So my first guest is Pat Walls. Pat, how's it going?
Good, how are you?
Doing excellent. You posted a milestone to Indie Hackers
last week, I believe, and it was called 10 paying customers.
And you got your first 10 paying customers for a new app
you're working on called Pigeon.
Pigeon is a website called starterstory.com,
which is really similar to Indie Hackers
where it just interviews entrepreneurs.
And a lot of the work was like tons and tons of emails.
And I'm a software engineer, and dealing with tons of emails
is not really my favorite thing to do.
So I wanted a way to automate more stuff inside Gmail,
such as automating follow-ups, setting deadlines,
and just tons of stuff to make my email work faster
and spend less time on it.
So I had the idea to build it late last year,
and I kept kind of thinking about how I wanted to build it,
but I didn't actually write any code or anything
for three or four months.
And then about two or three months ago,
I finally started writing code and talking to people,
and then I released it about a month and a half ago,
and then got to about 10 paying customers,
which is why I posted that Indie Hackers milestone.
And I actually posted that because I had reached 10,
but I got most of the customers through pre-launch.
But now that I've launched it,
I've been working a lot on making the features better
and improving the product,
but now I've got to figure out how to grow the product.
So that post was kind of like...
And the hard part.
Yeah. That post was kind of like me.
I need to put myself out there more,
and I need to share my progress with the story
because I don't know what it is,
but I just don't feel like...
I don't know.
Compared to my last project, it's been harder for me
to talk about my progress.
Maybe because I've had a little bit of success
with my last project,
and starting with a new project that could completely fail
is hard for me to put myself out there.
I don't know if that makes sense.
It makes a lot of sense.
And it's kind of a recurring theme on the podcast,
how beneficial it is to put yourself out there.
And it's really easy, especially as a developer,
to just kind of want to lock yourself away
and just work on the product and have the product
speak for itself so you don't have to talk to anybody.
It's probably better if you actually just like
blog about your progress and tweet about it
and tell people what you're working on,
even if it's super small.
That's something I find hard to do, to be honest.
I mean, this podcast is probably the most
that I talk about indie hackers anywhere,
and I barely talk about indie hackers on the podcast itself.
So kudos to you for posting that milestone.
Well, I love when you talk about indie hackers on the podcast.
And I really did like...
I don't know if you've taken it down off the site,
but like how you started indie hackers
was obviously for me that was really inspirational
because my website is really similar and inspired from that.
But I don't know what ended up happening there.
Yeah, if you go to...
So there's actually a product page on indie hackers
for indie hackers itself.
And it's the same timeline that used to be the old blog.
So you could scroll all the way back to 2016,
almost got three years ago, July 2016,
and see the very first steps.
Launched indie hackers.
Got my first thousand mailing list subscribers.
Every month I would post a couple of milestones.
So it's all still there.
And I still add to it every now and then,
but not as much as I used to.
Nice.
We started talking about Pigeon,
but you actually started Starter Story, as you alluded to.
Let's talk about that,
because that's kind of like your first indie hacker business
that I'm aware of.
What's the story behind Starter Story?
Well, I don't want to go too long,
but basically I was living in San Francisco.

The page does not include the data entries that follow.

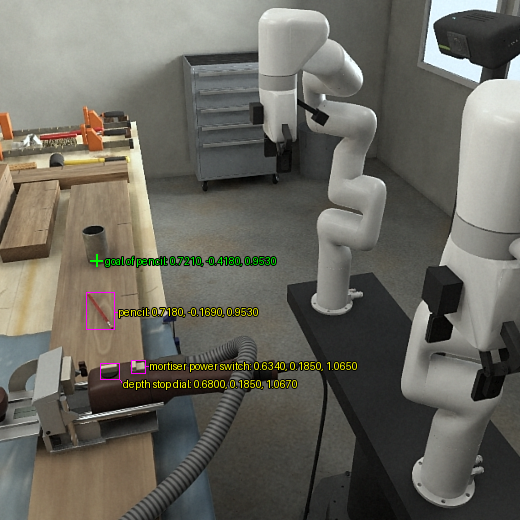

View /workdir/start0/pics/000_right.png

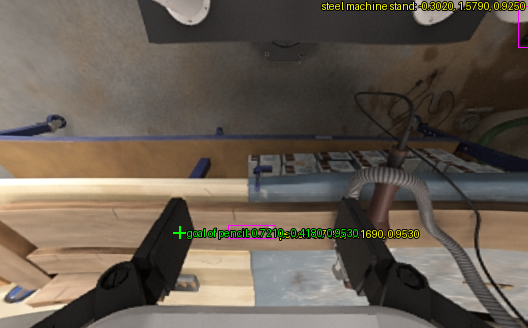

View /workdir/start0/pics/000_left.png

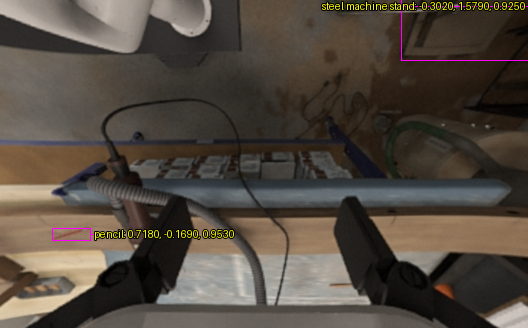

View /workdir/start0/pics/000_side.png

And this was, I think, in early, late 2016.
And I was a software engineer,
and I really wanted to start a business,
get into YC, and this is before indie hackers existed,
which indie hackers is a really typical reason
why I started that website.
But me and a couple friends tried to start a business
that would get into YC,
followed all their blogs, all that stuff.
And it just completely failed.
We worked on it for four months just to get to MVP.
Didn't get any customers, got a couple customers
that never ended up using the product.
We got a YC interview completely failed.
The whole thing bombed.
What was the product?
It was basically like an invoicing software
for small businesses.
So if you were a small to medium-sized e-commerce business,
you could send order forms
to 100 or 200 different retail stores,
and they could buy your product through little mini forms,
kind of like a little type form almost.
Ah, got it.
So did you have to pitch YC on how your invoicing software
was going to be a billion-dollar company
and change the whole world?
Yeah.
Well, we had gotten a couple customers
just to use it for just basic invoicing order forms.
And they're like, yeah, this sounds awesome.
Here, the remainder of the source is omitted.